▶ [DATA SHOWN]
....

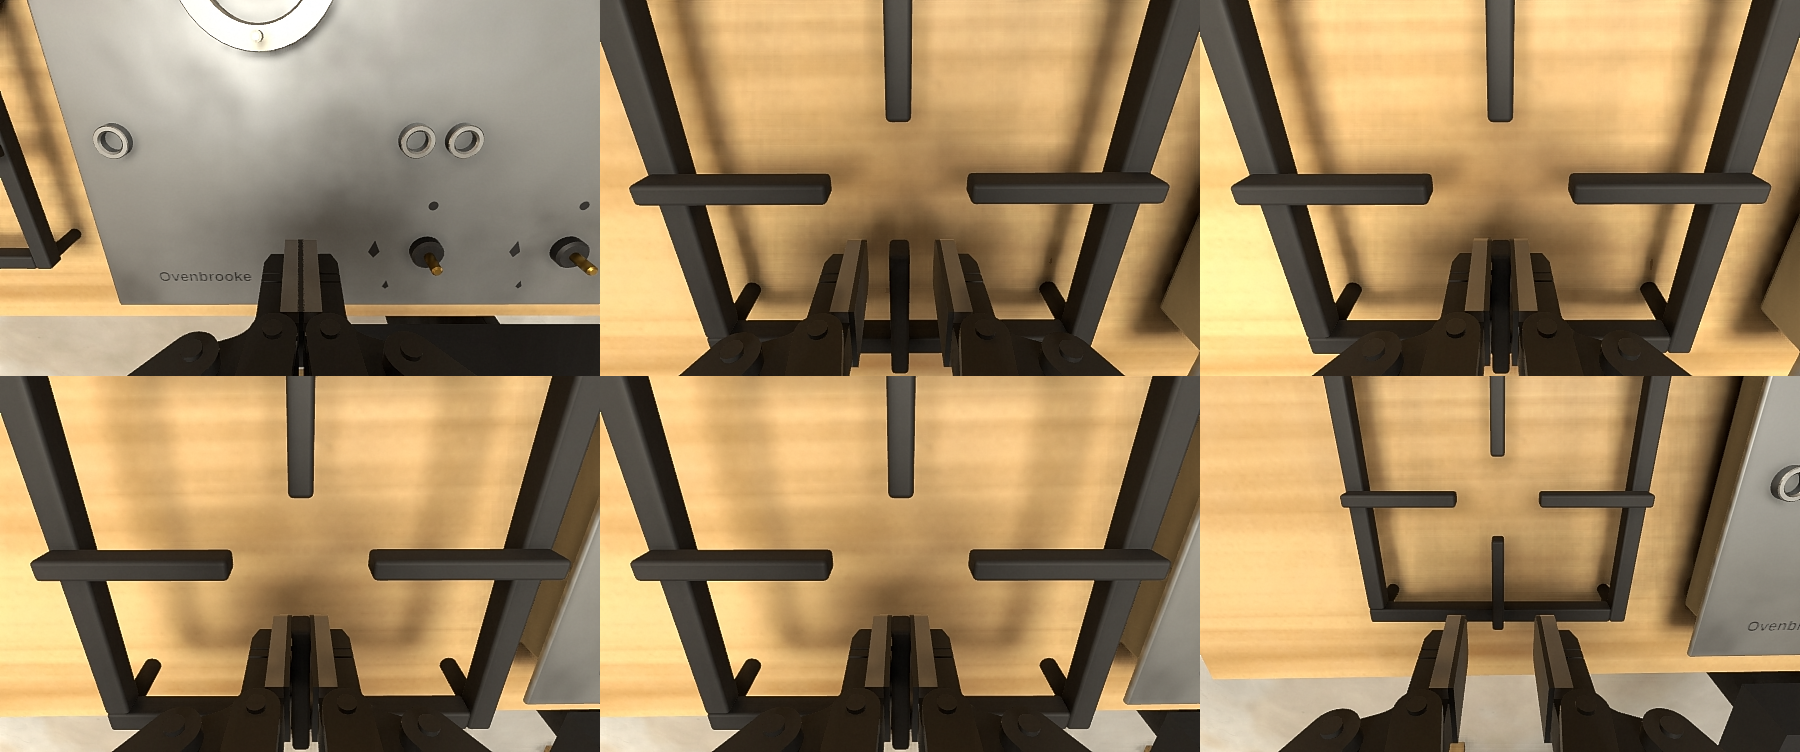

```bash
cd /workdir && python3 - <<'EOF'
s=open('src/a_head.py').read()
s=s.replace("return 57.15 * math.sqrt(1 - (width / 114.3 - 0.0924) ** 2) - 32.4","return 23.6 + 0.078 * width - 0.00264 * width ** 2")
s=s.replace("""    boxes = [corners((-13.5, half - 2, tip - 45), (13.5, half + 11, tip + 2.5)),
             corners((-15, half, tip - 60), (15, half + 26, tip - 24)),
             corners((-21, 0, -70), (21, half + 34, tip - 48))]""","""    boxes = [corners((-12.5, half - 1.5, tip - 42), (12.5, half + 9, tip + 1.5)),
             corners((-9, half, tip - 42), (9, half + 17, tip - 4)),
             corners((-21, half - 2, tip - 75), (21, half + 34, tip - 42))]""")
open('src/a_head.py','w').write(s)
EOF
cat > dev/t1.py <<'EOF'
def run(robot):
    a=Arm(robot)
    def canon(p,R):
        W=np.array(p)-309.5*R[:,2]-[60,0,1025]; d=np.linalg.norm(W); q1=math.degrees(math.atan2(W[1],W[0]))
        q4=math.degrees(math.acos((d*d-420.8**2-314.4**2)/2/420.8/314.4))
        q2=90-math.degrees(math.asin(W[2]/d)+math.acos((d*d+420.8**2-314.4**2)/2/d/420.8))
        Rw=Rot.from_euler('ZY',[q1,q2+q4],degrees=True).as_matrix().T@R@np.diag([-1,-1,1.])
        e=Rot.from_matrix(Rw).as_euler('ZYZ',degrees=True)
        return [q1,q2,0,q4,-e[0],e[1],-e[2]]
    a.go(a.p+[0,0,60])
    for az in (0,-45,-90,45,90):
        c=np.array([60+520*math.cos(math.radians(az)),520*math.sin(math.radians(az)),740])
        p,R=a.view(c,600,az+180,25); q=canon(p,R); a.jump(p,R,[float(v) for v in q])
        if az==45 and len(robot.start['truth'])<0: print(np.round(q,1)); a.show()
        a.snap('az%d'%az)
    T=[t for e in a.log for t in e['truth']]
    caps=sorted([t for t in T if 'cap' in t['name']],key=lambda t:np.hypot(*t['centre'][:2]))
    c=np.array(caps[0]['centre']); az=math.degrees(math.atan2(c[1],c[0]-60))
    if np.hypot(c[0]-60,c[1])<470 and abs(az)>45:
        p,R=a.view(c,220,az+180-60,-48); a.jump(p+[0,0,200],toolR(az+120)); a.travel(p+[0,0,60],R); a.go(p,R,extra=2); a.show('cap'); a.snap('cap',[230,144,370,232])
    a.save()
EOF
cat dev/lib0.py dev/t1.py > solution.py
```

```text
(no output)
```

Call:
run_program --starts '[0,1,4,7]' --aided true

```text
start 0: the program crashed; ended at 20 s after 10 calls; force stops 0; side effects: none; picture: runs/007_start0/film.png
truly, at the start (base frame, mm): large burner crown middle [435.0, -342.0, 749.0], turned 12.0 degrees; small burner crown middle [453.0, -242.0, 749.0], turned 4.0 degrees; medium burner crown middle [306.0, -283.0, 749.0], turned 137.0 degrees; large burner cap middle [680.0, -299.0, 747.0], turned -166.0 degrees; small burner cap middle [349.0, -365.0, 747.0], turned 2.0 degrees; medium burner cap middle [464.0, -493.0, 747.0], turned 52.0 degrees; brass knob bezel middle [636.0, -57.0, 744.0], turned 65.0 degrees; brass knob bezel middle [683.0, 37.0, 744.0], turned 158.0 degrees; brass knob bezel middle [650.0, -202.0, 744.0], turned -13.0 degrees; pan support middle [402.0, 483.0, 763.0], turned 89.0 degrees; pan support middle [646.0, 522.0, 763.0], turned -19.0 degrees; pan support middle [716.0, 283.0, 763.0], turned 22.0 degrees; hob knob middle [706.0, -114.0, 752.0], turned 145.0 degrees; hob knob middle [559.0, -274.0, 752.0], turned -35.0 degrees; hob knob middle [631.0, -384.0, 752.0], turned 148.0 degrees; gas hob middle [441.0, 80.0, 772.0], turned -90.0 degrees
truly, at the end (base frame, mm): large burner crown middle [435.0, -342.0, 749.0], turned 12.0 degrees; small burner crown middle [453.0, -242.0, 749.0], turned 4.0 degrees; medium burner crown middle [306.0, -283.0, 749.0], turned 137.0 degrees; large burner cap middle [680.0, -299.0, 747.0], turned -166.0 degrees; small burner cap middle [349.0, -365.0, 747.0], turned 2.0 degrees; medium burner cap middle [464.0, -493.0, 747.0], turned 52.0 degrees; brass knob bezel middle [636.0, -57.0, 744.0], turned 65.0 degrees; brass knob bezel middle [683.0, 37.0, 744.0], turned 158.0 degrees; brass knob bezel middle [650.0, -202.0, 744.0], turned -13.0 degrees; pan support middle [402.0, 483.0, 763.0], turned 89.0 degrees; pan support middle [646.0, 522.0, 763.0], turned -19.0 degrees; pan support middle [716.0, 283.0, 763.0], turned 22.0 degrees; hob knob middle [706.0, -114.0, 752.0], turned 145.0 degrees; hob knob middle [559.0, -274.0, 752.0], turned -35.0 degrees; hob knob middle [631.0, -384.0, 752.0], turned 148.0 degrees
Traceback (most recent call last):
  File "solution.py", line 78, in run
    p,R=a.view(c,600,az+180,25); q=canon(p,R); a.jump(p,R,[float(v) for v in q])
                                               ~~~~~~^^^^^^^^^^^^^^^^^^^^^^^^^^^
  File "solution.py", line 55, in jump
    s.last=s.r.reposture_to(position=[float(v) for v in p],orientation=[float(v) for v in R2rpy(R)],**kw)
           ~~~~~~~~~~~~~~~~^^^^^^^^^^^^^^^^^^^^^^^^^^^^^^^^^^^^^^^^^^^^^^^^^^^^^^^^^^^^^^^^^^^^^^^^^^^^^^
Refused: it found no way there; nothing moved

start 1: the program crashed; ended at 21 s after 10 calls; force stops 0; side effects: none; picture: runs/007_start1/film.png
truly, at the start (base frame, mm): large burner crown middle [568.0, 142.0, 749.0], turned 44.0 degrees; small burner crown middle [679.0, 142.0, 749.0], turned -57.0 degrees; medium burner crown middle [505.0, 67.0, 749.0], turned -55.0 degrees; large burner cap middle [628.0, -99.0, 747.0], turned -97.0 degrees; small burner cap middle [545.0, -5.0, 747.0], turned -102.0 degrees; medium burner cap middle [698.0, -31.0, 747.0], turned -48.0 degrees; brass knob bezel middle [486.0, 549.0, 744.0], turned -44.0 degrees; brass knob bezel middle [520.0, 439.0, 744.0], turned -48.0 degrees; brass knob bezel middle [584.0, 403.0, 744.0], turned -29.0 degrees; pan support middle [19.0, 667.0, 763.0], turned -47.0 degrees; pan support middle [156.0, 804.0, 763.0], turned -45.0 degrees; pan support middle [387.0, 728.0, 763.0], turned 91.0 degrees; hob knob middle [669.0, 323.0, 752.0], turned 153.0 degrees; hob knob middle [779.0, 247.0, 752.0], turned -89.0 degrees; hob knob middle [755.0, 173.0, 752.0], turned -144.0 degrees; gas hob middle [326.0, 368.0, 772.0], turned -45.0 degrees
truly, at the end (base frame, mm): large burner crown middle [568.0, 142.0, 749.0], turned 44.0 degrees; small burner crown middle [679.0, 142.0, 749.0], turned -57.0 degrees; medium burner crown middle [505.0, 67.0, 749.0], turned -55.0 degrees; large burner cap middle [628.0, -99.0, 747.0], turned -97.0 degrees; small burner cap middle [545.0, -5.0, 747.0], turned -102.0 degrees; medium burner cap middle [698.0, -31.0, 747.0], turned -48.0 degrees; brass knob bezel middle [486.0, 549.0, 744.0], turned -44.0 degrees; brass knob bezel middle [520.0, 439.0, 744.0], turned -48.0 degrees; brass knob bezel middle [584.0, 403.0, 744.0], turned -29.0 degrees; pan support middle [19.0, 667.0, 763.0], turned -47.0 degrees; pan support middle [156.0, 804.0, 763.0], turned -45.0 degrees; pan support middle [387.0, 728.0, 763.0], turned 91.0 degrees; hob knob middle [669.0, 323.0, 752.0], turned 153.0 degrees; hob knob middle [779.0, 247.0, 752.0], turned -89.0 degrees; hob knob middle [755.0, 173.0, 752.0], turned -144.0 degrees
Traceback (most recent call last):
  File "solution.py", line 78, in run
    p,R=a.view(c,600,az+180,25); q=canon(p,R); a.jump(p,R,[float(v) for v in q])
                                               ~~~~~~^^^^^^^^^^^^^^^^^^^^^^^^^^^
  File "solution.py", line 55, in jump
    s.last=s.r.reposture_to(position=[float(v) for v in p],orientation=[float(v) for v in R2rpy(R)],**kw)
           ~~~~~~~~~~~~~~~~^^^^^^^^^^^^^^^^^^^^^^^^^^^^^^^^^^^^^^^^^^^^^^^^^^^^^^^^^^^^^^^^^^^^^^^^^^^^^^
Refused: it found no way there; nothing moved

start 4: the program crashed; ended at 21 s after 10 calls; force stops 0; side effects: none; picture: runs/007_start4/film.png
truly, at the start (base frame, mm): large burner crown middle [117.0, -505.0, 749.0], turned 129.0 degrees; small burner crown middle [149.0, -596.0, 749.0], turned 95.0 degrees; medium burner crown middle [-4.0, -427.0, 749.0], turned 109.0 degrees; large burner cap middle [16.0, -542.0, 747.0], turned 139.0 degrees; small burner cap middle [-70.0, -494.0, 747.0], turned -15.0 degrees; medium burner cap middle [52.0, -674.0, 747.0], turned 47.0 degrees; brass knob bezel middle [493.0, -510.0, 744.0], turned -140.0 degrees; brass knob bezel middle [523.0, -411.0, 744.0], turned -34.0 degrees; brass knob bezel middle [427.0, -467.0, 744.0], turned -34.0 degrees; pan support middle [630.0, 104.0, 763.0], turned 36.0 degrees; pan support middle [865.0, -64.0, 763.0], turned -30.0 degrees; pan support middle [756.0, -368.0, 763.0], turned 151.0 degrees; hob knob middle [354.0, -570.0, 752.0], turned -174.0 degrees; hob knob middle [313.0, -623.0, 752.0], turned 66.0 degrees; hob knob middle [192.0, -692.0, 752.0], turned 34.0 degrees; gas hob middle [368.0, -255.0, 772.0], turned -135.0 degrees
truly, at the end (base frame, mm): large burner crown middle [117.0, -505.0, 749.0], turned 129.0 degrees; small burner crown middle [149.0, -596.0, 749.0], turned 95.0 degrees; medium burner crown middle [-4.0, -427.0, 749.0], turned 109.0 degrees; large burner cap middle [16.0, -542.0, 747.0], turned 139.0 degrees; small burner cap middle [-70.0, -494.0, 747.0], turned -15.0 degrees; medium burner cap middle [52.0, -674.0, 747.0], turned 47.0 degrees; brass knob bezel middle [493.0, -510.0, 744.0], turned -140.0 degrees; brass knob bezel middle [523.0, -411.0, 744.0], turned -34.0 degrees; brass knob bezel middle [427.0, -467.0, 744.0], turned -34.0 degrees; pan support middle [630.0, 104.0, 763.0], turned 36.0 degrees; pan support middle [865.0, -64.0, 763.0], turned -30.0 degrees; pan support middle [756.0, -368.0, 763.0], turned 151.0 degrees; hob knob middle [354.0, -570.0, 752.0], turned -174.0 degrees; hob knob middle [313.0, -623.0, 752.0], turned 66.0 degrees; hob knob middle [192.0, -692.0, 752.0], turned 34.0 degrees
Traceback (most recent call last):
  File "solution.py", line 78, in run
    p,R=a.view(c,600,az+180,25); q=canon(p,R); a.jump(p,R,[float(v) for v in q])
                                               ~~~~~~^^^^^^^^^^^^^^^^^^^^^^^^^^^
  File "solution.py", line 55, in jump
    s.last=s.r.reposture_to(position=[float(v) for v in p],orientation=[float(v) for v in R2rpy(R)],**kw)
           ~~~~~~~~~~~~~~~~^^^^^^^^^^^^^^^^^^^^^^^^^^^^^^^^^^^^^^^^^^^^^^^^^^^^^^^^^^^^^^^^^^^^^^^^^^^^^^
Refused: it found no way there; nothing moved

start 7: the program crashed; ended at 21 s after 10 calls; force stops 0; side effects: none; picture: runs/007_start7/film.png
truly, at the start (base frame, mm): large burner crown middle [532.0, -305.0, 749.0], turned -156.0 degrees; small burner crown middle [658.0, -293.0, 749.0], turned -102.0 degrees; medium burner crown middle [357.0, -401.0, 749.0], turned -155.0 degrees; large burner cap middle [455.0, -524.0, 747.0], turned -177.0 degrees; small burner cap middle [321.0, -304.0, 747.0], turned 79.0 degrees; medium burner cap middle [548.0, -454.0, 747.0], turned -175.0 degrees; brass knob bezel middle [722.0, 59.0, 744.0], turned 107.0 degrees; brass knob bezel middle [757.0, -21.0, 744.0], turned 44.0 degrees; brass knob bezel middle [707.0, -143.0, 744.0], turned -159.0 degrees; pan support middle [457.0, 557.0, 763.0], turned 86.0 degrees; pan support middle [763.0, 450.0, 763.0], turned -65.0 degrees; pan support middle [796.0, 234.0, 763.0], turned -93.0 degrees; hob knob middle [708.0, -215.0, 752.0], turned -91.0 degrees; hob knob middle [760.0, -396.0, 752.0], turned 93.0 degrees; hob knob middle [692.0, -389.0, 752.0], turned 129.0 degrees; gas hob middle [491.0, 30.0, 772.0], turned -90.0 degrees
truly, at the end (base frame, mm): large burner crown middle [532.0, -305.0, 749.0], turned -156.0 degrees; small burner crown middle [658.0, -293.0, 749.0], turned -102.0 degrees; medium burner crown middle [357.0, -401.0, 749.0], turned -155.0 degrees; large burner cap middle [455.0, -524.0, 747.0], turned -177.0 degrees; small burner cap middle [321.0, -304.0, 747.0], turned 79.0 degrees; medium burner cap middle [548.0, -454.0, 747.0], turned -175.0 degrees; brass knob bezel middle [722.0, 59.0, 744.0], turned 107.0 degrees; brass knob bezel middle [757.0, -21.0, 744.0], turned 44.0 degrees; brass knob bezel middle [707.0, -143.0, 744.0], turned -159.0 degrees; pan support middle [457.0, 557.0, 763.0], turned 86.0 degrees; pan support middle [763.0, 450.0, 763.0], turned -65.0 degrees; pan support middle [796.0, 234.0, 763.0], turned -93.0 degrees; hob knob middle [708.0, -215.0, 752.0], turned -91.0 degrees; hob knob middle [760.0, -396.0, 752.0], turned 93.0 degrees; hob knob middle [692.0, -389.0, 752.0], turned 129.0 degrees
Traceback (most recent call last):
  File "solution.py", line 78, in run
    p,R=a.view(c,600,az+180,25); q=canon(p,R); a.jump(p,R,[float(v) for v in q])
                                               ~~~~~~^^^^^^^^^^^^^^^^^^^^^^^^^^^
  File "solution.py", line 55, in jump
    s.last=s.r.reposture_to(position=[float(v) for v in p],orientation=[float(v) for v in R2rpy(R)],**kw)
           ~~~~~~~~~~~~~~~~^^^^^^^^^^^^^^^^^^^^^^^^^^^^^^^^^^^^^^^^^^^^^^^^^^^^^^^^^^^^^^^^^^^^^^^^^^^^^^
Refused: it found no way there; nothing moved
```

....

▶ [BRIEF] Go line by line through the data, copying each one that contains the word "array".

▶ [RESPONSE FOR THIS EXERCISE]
        W=np.array(p)-309.5*R[:,2]-[60,0,1025]; d=np.linalg.norm(W); q1=math.degrees(math.atan2(W[1],W[0]))
        c=np.array([60+520*math.cos(math.radians(az)),520*math.sin(math.radians(az)),740])
    c=np.array(caps[0]['centre']); az=math.degrees(math.atan2(c[1],c[0]-60))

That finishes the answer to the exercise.